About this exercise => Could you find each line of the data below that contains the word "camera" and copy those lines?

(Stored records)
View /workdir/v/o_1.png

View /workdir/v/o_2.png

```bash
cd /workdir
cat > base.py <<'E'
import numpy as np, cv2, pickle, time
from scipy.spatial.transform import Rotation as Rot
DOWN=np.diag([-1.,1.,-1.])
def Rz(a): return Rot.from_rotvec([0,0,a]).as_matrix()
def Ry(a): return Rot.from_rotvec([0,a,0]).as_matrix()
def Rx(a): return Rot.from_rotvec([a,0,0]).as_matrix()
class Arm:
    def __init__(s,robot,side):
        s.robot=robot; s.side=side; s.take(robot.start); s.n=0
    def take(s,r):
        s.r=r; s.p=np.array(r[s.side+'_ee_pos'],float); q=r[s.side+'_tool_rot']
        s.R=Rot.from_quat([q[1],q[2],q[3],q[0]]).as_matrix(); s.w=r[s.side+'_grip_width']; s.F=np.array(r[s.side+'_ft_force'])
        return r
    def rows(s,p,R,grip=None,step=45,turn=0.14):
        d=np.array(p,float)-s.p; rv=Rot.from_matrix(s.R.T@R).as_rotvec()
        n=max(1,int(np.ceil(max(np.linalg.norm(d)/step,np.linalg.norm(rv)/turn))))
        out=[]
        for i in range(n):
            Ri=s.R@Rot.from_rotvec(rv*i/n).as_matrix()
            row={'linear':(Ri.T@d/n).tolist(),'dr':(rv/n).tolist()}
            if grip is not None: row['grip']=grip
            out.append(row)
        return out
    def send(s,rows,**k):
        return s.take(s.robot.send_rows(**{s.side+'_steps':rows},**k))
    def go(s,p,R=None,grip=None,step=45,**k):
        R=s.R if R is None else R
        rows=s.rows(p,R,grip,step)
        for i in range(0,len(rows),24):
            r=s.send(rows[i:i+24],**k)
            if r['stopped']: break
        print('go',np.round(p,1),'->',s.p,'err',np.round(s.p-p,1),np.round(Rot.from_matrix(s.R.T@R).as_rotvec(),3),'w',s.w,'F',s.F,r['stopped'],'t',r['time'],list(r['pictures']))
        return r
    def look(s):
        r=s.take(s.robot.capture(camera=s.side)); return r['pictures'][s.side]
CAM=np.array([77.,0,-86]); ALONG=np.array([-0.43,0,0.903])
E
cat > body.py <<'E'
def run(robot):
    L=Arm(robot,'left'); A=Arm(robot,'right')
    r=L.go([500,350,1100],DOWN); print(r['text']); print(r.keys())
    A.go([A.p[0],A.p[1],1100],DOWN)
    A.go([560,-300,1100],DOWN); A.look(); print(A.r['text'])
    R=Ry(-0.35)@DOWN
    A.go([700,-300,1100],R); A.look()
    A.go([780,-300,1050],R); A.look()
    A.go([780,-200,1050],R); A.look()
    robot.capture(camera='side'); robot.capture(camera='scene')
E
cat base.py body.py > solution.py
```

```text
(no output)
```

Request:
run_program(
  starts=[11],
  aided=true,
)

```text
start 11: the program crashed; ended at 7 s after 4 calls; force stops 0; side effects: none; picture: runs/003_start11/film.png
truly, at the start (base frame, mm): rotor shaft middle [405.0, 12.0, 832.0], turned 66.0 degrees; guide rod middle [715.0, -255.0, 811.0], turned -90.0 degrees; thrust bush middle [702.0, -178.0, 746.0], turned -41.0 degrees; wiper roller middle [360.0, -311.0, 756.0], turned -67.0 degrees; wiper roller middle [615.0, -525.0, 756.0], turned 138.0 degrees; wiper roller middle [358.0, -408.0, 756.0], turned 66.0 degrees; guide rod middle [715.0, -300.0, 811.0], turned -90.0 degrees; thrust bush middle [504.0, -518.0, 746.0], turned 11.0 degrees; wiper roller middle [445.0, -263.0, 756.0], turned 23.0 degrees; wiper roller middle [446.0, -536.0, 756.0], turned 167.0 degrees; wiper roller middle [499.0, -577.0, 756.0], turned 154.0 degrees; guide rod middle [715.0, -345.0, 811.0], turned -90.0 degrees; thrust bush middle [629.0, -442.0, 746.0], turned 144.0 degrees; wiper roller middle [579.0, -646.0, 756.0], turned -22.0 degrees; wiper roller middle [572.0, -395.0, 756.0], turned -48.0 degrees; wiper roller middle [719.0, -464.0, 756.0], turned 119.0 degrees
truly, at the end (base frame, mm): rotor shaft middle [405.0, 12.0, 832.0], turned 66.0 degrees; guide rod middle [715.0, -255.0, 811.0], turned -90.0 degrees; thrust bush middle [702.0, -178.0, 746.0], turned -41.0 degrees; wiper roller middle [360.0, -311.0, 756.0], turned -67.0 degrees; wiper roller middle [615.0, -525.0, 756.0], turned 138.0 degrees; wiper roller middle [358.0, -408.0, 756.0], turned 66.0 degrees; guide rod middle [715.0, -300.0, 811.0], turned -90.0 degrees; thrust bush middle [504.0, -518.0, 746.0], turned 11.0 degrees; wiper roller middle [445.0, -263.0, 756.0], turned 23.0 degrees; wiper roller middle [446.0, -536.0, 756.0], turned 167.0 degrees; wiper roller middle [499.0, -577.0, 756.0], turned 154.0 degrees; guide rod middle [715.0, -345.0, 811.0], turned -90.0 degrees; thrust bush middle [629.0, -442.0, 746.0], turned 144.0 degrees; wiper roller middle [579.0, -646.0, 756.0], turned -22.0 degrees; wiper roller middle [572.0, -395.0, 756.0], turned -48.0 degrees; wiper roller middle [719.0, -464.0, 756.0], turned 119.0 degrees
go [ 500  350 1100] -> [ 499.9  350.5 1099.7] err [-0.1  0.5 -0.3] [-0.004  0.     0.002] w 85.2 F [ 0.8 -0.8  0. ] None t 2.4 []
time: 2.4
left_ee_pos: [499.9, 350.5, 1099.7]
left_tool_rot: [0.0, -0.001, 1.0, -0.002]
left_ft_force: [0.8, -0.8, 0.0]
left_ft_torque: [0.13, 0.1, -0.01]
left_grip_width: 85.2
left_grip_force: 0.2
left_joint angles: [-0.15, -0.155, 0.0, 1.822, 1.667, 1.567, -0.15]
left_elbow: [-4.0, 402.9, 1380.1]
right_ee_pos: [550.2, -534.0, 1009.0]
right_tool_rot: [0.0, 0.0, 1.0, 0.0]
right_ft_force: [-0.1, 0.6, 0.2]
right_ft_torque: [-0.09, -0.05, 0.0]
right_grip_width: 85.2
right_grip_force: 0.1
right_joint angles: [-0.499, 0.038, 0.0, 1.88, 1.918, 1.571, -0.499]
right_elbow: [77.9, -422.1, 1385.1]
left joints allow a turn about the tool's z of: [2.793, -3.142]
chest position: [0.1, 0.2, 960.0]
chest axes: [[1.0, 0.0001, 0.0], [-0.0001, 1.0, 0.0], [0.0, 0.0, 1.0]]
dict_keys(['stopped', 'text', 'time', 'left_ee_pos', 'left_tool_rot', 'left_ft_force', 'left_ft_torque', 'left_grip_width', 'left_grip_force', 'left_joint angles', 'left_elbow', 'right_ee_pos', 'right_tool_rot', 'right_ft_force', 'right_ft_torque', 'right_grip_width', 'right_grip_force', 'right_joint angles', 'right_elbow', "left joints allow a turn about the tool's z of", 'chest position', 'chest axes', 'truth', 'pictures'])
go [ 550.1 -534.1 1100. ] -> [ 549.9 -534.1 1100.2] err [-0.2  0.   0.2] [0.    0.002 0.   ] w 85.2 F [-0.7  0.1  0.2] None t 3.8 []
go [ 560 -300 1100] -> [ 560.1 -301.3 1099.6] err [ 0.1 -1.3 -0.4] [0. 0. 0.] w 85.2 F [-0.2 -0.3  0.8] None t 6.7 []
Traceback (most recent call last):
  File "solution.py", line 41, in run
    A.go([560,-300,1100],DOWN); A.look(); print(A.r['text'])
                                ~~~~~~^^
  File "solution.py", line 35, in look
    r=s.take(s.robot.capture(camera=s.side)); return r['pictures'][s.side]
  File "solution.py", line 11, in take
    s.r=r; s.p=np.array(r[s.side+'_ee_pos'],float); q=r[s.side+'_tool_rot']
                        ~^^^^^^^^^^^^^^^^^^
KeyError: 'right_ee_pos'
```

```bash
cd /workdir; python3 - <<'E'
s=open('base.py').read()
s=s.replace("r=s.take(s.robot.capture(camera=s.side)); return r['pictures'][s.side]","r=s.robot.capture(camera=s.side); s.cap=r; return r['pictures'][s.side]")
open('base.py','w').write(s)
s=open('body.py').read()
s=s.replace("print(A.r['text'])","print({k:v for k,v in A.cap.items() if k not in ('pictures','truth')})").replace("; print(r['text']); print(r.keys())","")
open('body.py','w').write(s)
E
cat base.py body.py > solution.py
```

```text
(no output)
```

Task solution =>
        r=s.take(s.robot.capture(camera=s.side)); return r['pictures'][s.side]
    robot.capture(camera='side'); robot.capture(camera='scene')
    r=s.take(s.robot.capture(camera=s.side)); return r['pictures'][s.side]
s=s.replace("r=s.take(s.robot.capture(camera=s.side)); return r['pictures'][s.side]","r=s.robot.capture(camera=s.side); s.cap=r; return r['pictures'][s.side]")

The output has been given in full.